My Ambition Was Bigger Than My Readiness and I Kept Pretending Otherwise
I wanted the big opportunity at 26 so badly that I said I was ready when I was not. The consequence was entirely predictable and entirely educational.
Story
What actually happened
I had been working in digital strategy at a consultancy in Bhopal for three years when an opportunity arose at a client company that was - by several measures of title, responsibility and visibility - more than a step ahead of where I was. I knew this.
The job description described a role that would require capabilities I was in the process of developing but had not fully developed. I applied anyway, because the gap felt like something ambition should bridge rather than something preparation needed to close.
I got through three rounds and in the final interview was asked direct questions about specific capabilities I had presented as more developed than they were. I answered confidently and not entirely honestly, and I got the role.
The first three months revealed the gap with a precision that confidence had papered over in the interview. I was in meetings where I was operating below the level the room expected. I was asked to produce strategic frameworks that I could produce in form but not in the depth the context required.

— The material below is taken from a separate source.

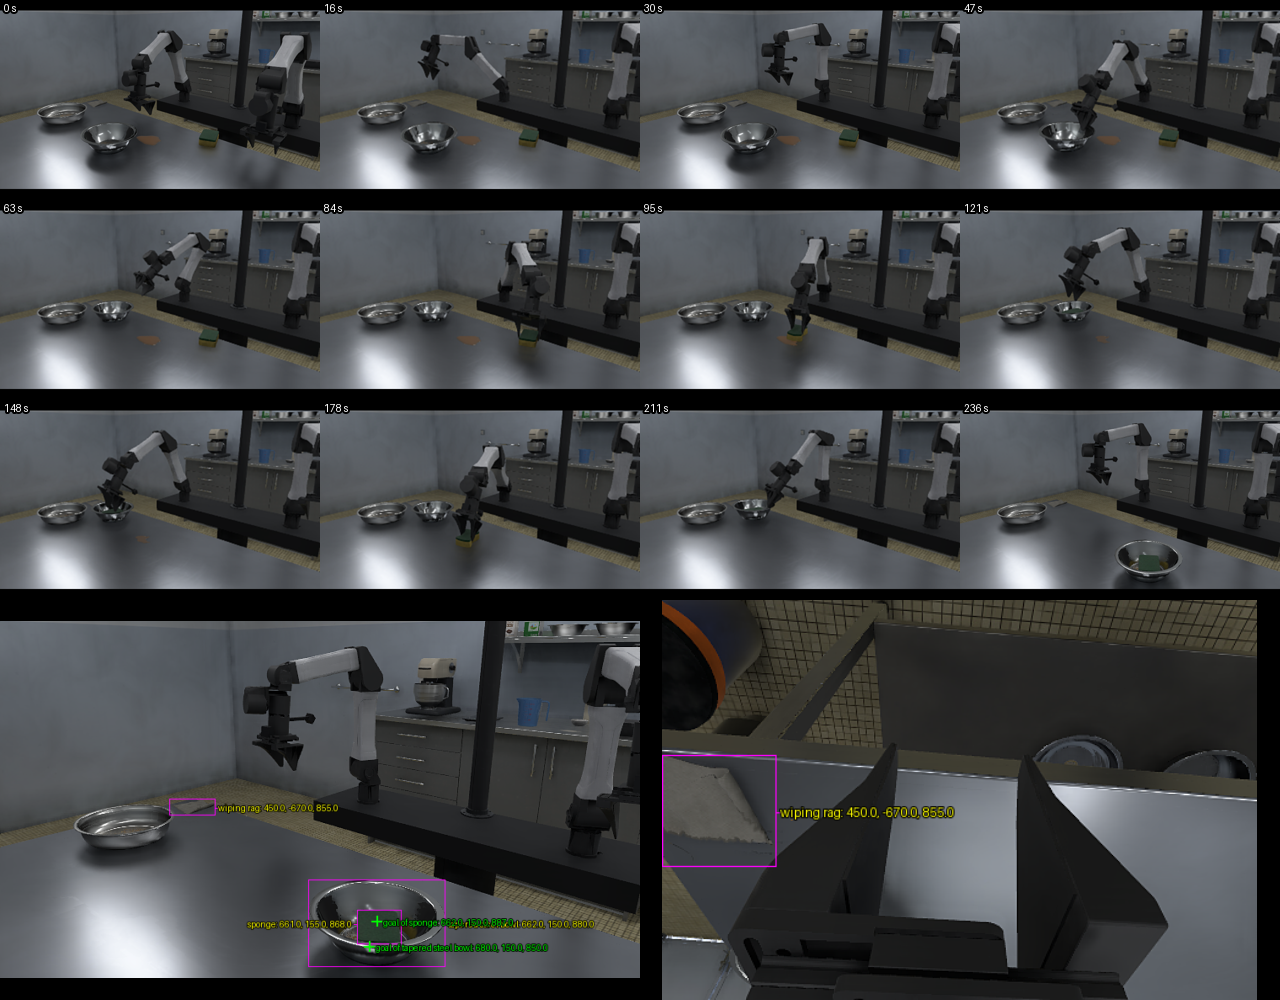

I was managing stakeholders with a sophistication that was developing but was not yet what the role needed. My manager was patient and specific in her feedback, which I appreciated more in retrospect than I did at the time.
At six months there was a direct conversation about whether the fit was working, which was one of the most uncomfortable professional experiences I have had. I stayed and I improved and by the end of year one I was genuinely closer to the role than I had been at the beginning.
But the cost of the gap - to my confidence, to the quality of my work during the period I was learning at a pace the role did not have patience for, to the trust I had to rebuild - was higher than a more honest assessment of readiness would have required.
I do not think ambition that exceeds readiness is wrong. I think it needs to be named rather than disguised, and that the naming of it is often the thing that makes the bridge possible.